Abstract

7534 Background: Despite complete Sx pts with stage IA have an approx. 5yr survival of only 61%. Better prognostic factors need to be identified in this stage. In this study we evaluated the effect of detailed surgical LN exam on Progression Free Survival (PFS) and Overall Survival (OS) of these pts. Methods: All pts with pT1pN0M0 (stage IA) NSCLC from 11/2000 to 12/2006 at OSF Saint Francis Medical Center, Peoria, IL were deemed eligible. Log rank and Cox proportional hazard model (CPHM) was used to estimate survival rates and relative risks. For the purpose of analyses, number of LN examined was broken down in 4 groups; 1–3 (group1or G1), 4–6 (G2), 7–9 (G3), > 9 lymph nodes (G4). Results: Of the 112 eligible pts, analyses were performed on 98 pts with complete data on pathologic tumor stage, number of LN, grade, differentiation and race. Demographics are as follows: median age: 71 (33–83 yrs), median follow-up time: 2.08 years (0.07–5.31 yrs).
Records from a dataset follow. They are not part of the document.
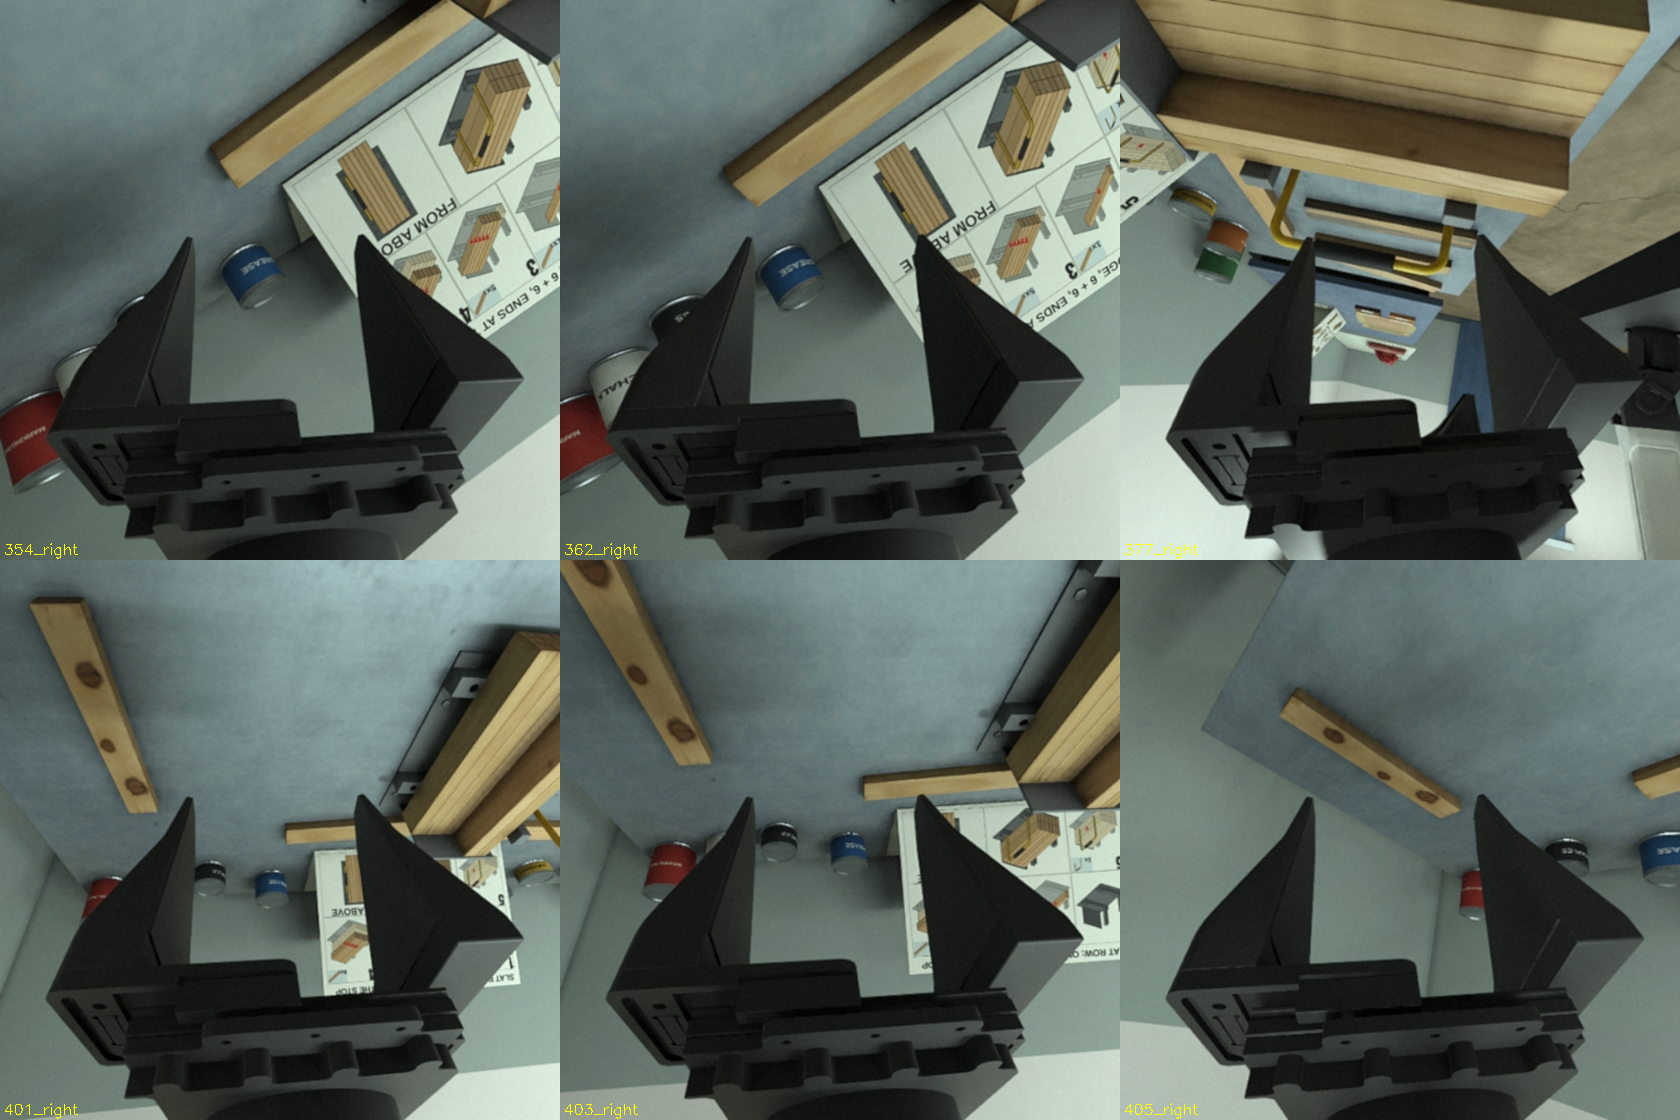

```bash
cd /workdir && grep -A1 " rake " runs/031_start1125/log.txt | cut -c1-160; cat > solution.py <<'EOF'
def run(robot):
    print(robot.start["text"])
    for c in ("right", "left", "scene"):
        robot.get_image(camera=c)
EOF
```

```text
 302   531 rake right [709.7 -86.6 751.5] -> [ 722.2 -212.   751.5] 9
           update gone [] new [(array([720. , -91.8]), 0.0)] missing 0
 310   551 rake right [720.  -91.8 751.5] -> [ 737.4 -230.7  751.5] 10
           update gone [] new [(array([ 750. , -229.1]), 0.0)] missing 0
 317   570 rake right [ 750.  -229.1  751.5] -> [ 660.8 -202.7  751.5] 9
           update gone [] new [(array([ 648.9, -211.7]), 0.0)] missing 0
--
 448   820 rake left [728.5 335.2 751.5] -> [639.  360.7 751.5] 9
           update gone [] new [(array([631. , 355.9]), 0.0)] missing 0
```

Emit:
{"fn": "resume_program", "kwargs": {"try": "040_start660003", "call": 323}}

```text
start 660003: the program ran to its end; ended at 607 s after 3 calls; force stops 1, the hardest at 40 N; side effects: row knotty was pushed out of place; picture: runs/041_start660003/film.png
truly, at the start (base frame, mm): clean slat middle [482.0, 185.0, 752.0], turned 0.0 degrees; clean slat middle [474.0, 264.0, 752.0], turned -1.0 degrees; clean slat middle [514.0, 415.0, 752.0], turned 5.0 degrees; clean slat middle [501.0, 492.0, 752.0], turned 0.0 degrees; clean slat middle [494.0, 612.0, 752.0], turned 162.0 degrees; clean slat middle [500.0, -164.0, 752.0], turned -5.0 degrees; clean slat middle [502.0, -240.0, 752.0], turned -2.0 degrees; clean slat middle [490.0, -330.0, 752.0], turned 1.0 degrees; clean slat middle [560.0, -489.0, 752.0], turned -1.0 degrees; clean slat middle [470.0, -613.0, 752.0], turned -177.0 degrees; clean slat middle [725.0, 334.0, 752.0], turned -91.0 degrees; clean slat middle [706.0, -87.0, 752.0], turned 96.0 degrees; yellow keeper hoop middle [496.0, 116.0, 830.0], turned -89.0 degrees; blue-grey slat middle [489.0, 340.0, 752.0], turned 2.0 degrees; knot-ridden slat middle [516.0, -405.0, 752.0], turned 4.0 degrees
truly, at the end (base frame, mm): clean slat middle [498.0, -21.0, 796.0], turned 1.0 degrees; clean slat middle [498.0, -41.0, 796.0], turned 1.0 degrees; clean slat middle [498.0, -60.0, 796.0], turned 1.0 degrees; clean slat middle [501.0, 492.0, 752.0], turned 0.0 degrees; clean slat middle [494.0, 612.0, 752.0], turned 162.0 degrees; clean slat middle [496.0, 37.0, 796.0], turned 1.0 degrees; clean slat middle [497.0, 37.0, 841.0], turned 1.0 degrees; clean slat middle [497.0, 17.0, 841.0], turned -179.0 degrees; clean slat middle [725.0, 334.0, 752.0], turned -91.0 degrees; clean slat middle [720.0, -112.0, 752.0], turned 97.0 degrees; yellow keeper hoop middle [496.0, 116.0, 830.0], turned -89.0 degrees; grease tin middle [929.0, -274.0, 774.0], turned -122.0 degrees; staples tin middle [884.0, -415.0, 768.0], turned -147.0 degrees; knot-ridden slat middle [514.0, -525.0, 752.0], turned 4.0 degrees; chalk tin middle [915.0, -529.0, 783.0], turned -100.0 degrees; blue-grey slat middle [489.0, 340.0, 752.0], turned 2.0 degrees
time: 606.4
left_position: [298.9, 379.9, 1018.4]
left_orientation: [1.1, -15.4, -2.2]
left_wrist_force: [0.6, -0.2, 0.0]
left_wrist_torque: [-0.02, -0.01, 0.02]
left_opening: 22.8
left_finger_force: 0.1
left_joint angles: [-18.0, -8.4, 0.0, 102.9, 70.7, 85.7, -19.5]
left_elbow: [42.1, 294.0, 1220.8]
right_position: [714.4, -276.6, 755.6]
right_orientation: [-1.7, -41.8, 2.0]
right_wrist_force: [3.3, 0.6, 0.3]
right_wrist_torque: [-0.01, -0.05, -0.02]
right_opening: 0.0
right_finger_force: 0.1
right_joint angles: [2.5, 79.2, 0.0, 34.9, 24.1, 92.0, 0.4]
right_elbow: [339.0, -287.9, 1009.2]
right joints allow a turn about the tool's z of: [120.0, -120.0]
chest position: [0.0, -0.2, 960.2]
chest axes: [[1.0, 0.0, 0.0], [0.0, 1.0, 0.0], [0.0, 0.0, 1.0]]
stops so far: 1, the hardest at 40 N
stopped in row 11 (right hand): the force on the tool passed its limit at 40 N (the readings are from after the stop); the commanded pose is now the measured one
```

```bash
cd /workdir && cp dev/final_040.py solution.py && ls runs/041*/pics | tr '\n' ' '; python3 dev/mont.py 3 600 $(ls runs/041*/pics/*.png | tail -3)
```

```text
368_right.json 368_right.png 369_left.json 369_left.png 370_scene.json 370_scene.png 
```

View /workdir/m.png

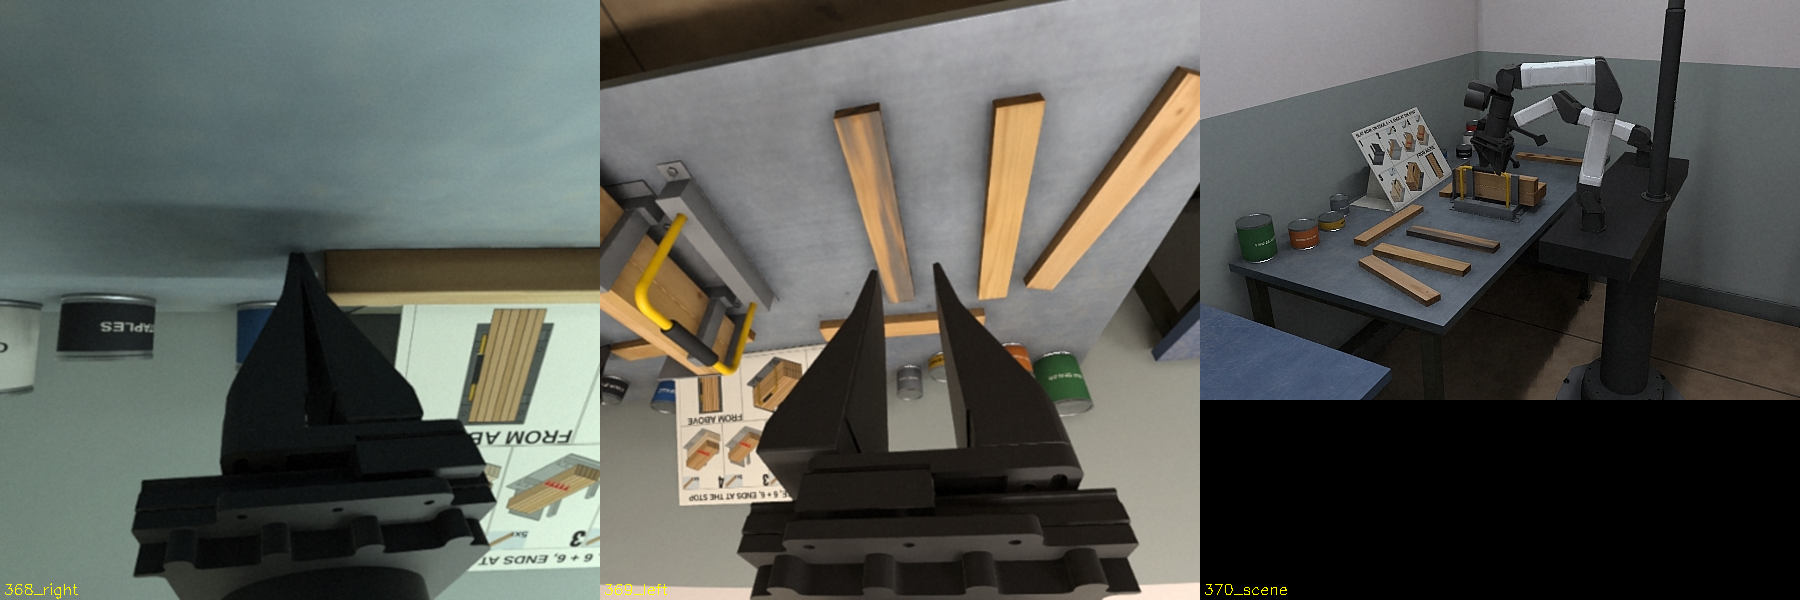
LN groups pts numbers: G1: 33 (33.7%) pts, G2; 33 (33.7%) pts, G3: 19 (19.3%) and G4: 13 (13.3%). We observed a statistically significant increasing trend in PFS with increase in number of LN examined (Log Rank p-value=0.039). No significant trend in OS was observed with increase in number of LN (log-rank p-value=0.2). 4 yr PFS for G1, G2, G3, G4 was18.1%, 67.9%, 52.6%, 72.7%. 4 yr OS for G1, G2, G3, G4 was 38.3%, 73.8%, 52.6%, 87.5%. CPHM demonstrated an increase in survival of G2, G3 and G4 as compared to G1 (PF Hazard ratios: 0.37, 0.53, 0.26; Overall Hazard Ratios: 0.44, 0.74 and 0.33 respectively). Conclusions: This data suggests that there is a significant increase in PFS survival with increase in number of LN examined at surgery in stage IA NSCLC pts. No significant financial relationships to disclose.